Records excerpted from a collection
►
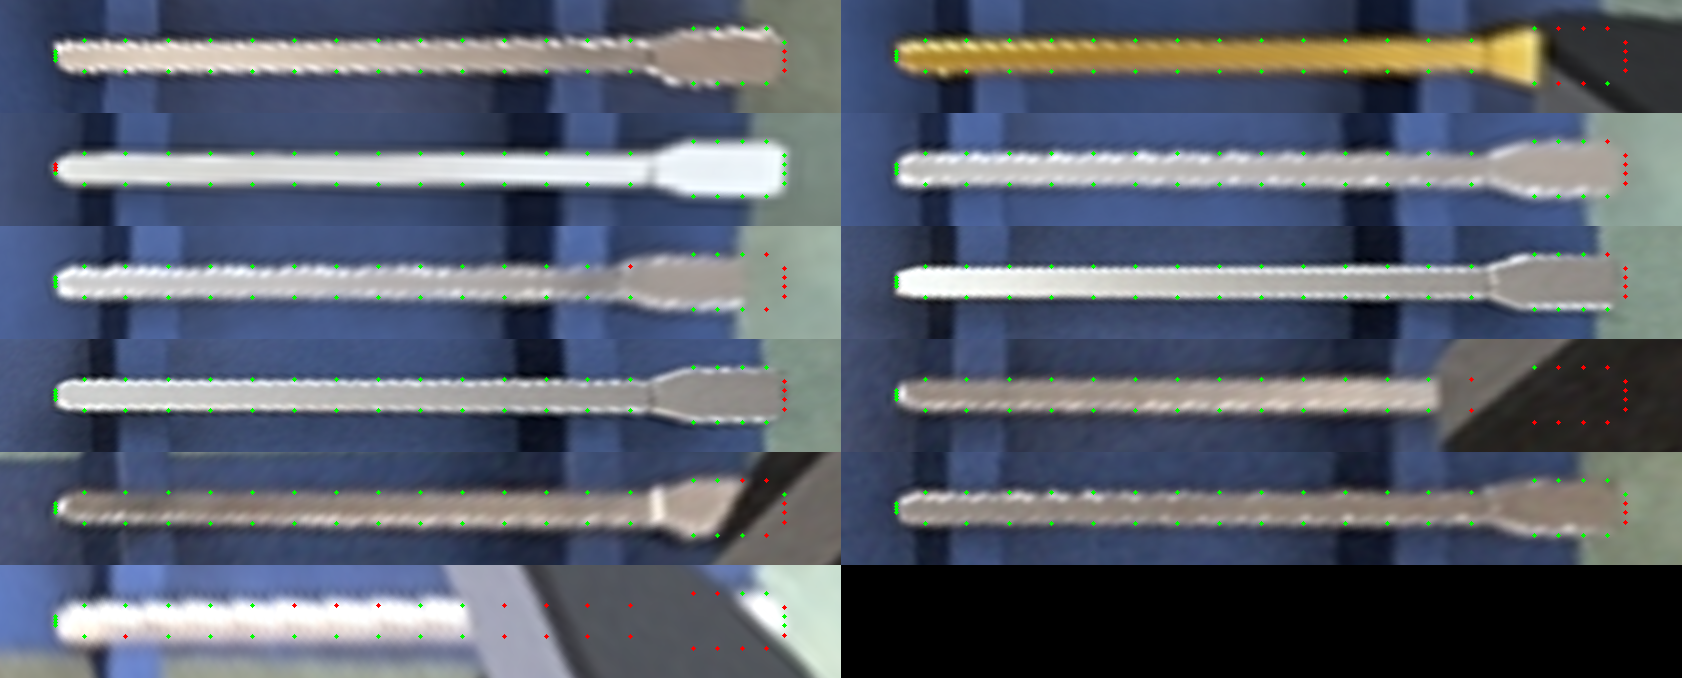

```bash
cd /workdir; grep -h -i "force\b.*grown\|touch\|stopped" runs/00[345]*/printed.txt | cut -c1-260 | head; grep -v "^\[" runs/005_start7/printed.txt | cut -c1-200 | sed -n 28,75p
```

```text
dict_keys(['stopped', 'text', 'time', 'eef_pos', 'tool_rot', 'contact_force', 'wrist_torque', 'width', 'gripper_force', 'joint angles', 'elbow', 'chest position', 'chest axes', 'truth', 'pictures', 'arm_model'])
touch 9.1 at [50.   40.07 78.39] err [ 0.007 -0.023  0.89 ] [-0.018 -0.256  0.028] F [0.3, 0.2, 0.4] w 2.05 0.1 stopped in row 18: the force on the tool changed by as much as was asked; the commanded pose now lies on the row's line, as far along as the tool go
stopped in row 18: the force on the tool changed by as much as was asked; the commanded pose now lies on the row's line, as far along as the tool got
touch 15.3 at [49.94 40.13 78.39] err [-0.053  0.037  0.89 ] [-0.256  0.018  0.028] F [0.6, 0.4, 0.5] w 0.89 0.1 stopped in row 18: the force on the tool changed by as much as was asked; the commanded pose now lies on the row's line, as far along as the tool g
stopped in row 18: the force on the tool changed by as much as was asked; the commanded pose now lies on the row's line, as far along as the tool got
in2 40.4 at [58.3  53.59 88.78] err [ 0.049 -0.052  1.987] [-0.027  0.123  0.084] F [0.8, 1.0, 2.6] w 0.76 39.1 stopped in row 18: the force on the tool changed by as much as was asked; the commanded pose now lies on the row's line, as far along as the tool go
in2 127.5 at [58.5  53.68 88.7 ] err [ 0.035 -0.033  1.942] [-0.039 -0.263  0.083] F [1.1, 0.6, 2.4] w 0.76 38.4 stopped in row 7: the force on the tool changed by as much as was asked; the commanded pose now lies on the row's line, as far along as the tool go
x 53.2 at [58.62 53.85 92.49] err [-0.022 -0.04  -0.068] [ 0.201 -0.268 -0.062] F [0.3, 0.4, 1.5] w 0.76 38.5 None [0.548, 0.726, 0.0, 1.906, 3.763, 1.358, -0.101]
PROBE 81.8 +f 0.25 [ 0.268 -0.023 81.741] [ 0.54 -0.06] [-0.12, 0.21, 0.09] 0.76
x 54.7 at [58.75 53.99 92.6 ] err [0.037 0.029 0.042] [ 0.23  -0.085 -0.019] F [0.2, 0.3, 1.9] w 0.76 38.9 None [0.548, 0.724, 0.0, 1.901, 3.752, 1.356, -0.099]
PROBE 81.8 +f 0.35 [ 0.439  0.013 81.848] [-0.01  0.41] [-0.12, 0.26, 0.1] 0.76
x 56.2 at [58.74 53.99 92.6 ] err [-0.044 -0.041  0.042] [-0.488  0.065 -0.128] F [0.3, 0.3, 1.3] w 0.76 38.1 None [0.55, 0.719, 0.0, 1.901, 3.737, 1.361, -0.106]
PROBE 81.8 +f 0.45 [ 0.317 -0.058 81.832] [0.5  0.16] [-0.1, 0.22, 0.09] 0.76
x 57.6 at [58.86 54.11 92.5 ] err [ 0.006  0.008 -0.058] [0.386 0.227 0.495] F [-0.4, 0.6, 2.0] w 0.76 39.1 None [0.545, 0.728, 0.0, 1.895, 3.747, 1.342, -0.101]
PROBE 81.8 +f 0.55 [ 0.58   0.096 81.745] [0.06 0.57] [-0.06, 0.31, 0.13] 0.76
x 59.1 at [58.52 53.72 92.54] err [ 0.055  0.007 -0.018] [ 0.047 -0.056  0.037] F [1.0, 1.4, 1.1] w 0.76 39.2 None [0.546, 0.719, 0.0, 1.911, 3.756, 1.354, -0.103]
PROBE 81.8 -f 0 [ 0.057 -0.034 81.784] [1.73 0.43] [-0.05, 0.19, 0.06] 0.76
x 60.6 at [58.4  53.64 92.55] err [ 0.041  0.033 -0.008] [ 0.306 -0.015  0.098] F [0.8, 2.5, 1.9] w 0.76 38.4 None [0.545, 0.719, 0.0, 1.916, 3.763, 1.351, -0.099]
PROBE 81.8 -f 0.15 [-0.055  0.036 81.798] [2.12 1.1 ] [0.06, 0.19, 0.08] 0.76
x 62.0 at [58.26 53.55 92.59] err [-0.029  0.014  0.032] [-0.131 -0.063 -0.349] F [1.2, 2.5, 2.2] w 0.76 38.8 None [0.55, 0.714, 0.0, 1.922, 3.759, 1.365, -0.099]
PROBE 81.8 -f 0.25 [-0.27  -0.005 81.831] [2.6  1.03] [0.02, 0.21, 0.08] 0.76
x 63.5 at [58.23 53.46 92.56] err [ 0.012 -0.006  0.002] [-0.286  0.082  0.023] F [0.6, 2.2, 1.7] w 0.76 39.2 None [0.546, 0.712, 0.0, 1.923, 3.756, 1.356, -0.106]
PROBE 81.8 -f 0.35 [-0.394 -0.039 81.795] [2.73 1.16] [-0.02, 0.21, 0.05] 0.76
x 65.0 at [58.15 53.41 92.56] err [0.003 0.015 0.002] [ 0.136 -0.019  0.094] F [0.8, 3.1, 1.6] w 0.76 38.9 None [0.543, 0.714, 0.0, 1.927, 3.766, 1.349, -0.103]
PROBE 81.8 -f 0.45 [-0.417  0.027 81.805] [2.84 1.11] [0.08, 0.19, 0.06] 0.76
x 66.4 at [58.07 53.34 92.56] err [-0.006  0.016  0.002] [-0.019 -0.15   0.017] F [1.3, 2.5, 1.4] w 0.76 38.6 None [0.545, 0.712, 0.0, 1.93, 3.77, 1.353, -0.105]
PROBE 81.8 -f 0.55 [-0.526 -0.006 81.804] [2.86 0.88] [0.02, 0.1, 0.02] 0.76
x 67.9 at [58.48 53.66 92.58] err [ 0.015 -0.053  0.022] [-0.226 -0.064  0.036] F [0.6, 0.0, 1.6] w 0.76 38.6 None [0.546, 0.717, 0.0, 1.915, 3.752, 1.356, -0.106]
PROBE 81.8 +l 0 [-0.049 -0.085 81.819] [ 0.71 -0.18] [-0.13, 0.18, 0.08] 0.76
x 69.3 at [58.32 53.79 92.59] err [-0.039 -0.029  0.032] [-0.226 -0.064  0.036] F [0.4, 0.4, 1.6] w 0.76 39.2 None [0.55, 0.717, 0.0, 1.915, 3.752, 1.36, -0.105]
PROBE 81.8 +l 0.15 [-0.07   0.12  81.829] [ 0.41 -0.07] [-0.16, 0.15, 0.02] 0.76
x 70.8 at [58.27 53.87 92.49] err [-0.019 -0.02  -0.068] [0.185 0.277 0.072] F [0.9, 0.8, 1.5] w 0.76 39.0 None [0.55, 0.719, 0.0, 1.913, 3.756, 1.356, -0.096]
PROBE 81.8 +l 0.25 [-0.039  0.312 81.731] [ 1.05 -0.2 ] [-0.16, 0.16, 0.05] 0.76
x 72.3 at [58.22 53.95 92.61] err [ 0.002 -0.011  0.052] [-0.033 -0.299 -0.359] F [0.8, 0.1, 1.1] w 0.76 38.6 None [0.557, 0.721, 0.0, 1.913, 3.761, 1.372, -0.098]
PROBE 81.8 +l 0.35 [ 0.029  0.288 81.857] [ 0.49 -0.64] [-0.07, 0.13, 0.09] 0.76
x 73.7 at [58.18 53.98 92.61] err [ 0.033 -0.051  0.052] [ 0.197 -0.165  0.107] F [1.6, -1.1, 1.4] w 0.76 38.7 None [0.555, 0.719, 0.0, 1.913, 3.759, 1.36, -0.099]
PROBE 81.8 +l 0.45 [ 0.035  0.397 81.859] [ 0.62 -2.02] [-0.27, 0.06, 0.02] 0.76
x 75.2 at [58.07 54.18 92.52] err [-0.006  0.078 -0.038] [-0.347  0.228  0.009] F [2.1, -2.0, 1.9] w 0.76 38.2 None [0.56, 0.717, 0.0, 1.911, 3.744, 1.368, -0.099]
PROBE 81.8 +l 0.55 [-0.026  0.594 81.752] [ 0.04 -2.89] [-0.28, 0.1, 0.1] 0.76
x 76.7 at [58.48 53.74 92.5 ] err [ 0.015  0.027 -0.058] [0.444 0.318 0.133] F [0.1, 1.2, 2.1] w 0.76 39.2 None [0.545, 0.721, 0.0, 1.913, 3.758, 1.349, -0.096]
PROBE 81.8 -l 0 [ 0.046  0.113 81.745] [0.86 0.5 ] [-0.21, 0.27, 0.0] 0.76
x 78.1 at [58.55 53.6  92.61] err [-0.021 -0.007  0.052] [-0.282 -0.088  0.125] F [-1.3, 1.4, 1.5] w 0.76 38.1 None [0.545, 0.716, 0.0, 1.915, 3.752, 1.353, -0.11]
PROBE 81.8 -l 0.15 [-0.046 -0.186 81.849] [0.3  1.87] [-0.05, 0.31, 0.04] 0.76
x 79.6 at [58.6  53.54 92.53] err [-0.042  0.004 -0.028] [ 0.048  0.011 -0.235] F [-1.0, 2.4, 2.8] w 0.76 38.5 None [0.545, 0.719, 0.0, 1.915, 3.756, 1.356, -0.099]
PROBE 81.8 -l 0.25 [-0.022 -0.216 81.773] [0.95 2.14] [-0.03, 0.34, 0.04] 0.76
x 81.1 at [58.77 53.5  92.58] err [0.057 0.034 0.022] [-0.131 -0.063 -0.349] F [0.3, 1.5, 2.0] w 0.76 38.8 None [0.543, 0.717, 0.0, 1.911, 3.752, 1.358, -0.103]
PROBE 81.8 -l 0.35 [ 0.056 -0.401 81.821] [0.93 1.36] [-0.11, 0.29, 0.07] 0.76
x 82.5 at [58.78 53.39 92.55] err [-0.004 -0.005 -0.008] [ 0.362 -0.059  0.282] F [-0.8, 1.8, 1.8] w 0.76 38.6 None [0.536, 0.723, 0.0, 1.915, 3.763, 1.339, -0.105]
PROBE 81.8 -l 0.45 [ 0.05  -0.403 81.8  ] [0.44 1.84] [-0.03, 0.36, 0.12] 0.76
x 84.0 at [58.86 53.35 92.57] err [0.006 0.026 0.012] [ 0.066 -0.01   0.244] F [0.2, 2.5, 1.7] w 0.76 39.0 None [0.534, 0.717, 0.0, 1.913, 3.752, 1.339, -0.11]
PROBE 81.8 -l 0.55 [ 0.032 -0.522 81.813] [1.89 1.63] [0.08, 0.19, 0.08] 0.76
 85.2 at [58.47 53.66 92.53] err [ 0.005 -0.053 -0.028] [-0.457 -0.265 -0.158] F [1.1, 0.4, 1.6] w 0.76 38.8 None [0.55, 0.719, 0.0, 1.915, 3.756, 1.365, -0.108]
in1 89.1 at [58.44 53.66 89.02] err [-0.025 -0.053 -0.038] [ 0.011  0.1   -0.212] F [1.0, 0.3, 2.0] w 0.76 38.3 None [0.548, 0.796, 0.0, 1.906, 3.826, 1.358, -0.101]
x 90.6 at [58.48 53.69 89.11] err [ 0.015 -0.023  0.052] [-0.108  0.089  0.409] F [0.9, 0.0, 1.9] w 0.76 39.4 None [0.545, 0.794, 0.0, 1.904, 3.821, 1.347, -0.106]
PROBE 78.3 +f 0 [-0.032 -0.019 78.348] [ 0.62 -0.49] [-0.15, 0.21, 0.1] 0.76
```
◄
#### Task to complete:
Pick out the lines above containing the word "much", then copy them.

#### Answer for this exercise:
touch 9.1 at [50.   40.07 78.39] err [ 0.007 -0.023  0.89 ] [-0.018 -0.256  0.028] F [0.3, 0.2, 0.4] w 2.05 0.1 stopped in row 18: the force on the tool changed by as much as was asked; the commanded pose now lies on the row's line, as far along as the tool go
stopped in row 18: the force on the tool changed by as much as was asked; the commanded pose now lies on the row's line, as far along as the tool got
touch 15.3 at [49.94 40.13 78.39] err [-0.053  0.037  0.89 ] [-0.256  0.018  0.028] F [0.6, 0.4, 0.5] w 0.89 0.1 stopped in row 18: the force on the tool changed by as much as was asked; the commanded pose now lies on the row's line, as far along as the tool g
stopped in row 18: the force on the tool changed by as much as was asked; the commanded pose now lies on the row's line, as far along as the tool got
in2 40.4 at [58.3  53.59 88.78] err [ 0.049 -0.052  1.987] [-0.027  0.123  0.084] F [0.8, 1.0, 2.6] w 0.76 39.1 stopped in row 18: the force on the tool changed by as much as was asked; the commanded pose now lies on the row's line, as far along as the tool go
in2 127.5 at [58.5  53.68 88.7 ] err [ 0.035 -0.033  1.942] [-0.039 -0.263  0.083] F [1.1, 0.6, 2.4] w 0.76 38.4 stopped in row 7: the force on the tool changed by as much as was asked; the commanded pose now lies on the row's line, as far along as the tool go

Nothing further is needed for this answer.